An abnormal landing detection means for detecting an abnormal landing of a droplet based on the detection result of the pattern image detection means;
When the landing abnormality detecting unit detects landing abnormality, the control unit executes a maintenance operation of the head unit. 32. The image forming apparatus according to claim 31, wherein
The image forming apparatus according to claim 1, wherein the landing abnormality detection unit performs the landing abnormality detection operation again after performing the maintenance operation of the head unit. The image forming apparatus according to claim 32.
An image forming apparatus characterized in that a landing abnormality detecting operation by the landing abnormality detecting means and a maintenance operation of the head unit when a landing abnormality is detected can be executed a plurality of times.
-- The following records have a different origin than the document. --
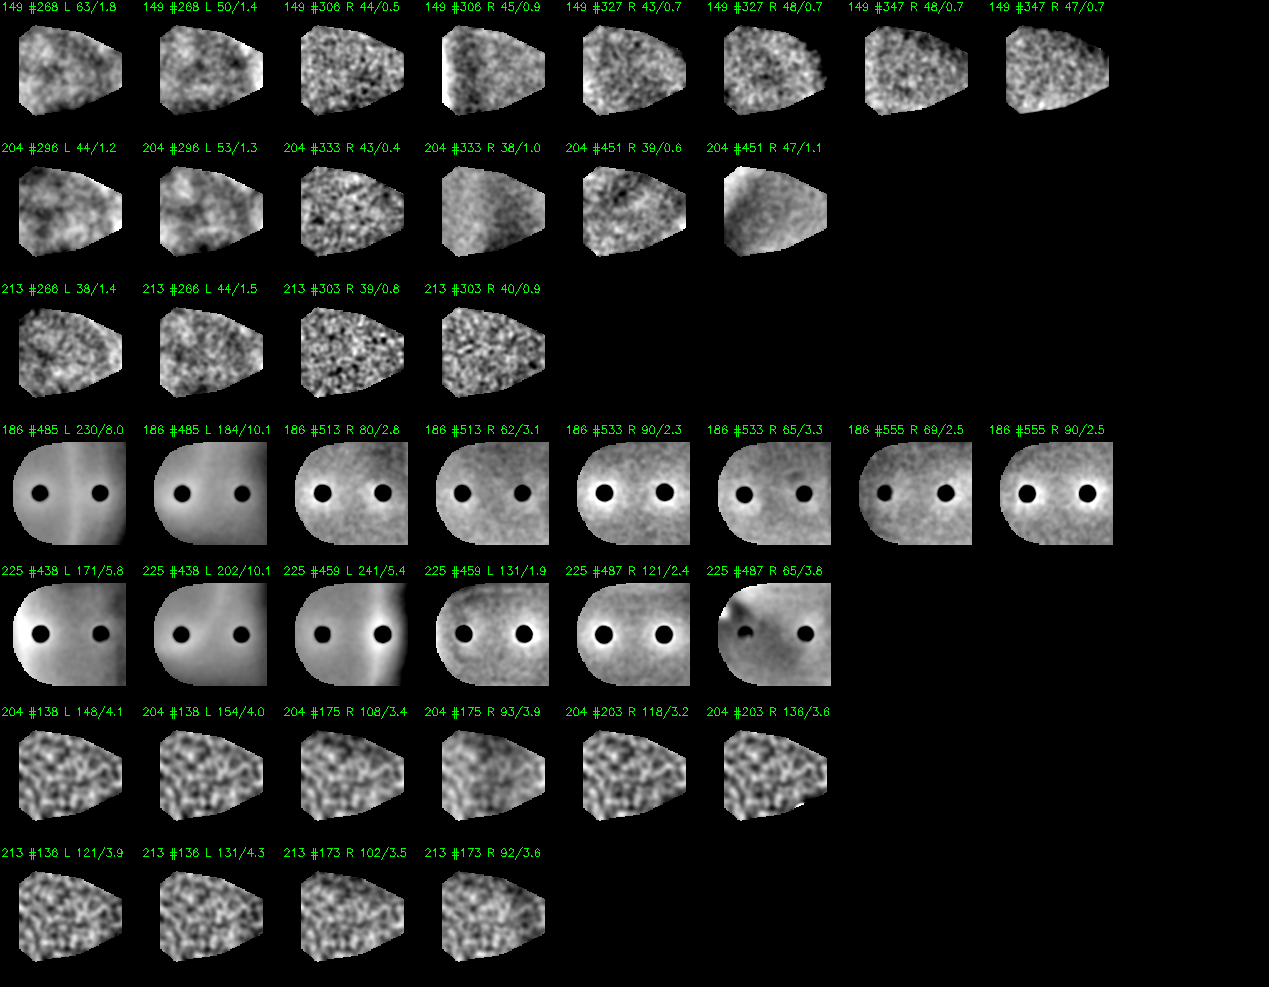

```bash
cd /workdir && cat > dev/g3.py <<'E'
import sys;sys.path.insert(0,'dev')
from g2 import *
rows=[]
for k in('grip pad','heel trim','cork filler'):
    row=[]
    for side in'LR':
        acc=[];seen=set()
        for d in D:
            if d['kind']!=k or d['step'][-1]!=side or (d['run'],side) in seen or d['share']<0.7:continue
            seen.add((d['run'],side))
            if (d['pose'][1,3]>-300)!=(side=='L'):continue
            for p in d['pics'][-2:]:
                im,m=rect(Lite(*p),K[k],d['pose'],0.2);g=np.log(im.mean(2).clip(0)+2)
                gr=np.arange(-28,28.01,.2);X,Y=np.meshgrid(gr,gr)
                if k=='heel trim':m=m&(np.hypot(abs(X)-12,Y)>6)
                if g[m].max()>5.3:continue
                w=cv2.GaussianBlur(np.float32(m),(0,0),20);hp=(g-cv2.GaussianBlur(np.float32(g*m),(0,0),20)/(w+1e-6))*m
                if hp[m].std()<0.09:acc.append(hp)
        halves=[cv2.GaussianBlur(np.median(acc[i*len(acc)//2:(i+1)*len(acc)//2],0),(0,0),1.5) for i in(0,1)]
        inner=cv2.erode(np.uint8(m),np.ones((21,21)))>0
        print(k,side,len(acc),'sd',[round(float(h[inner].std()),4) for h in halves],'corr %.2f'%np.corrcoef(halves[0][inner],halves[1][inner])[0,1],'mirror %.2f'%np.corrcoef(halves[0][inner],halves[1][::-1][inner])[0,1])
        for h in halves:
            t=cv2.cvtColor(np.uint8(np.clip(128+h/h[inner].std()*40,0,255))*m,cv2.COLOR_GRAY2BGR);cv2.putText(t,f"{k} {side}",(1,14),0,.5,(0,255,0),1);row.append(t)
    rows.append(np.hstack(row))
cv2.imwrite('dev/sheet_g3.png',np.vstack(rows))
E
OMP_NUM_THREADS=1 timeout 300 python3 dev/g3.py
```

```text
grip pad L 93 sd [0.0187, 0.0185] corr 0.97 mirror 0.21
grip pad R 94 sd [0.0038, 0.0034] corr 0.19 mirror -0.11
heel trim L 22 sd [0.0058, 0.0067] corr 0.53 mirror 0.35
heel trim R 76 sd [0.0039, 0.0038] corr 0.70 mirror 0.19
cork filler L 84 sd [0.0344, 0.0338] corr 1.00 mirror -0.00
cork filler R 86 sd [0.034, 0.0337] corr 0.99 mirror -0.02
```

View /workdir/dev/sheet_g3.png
The image forming apparatus according to claim 21, 22, 23, 24, 25, 26, 27, 28, 29, 30, 31, 32, or 33.
A landing droplet amount detecting means for detecting a droplet landing amount from the test pattern image formed on the test pattern forming member;
The image forming apparatus according to claim 1, wherein the control unit executes image density control based on a detection result of the landing droplet amount detection unit. 35. The image forming apparatus according to claim 34.
An image forming apparatus characterized in that, as the image density control by the control means, an ink droplet discharge amount from the discharge port is adjusted. The image forming apparatus according to claim 34 or 35.
An image forming apparatus characterized in that, as the image density control by the control means, the number of ink droplets ejected from the ejection port is adjusted. The image forming apparatus according to claim 34, 35 or 36.
There are a plurality of the head parts, and the head parts eject ink while reciprocating with respect to the recording body,
The test pattern image for detecting the amount of landing of droplets by the landing droplet amount detecting means is formed by ejecting ink for each head part and ejecting ink while moving in one direction. An image forming apparatus.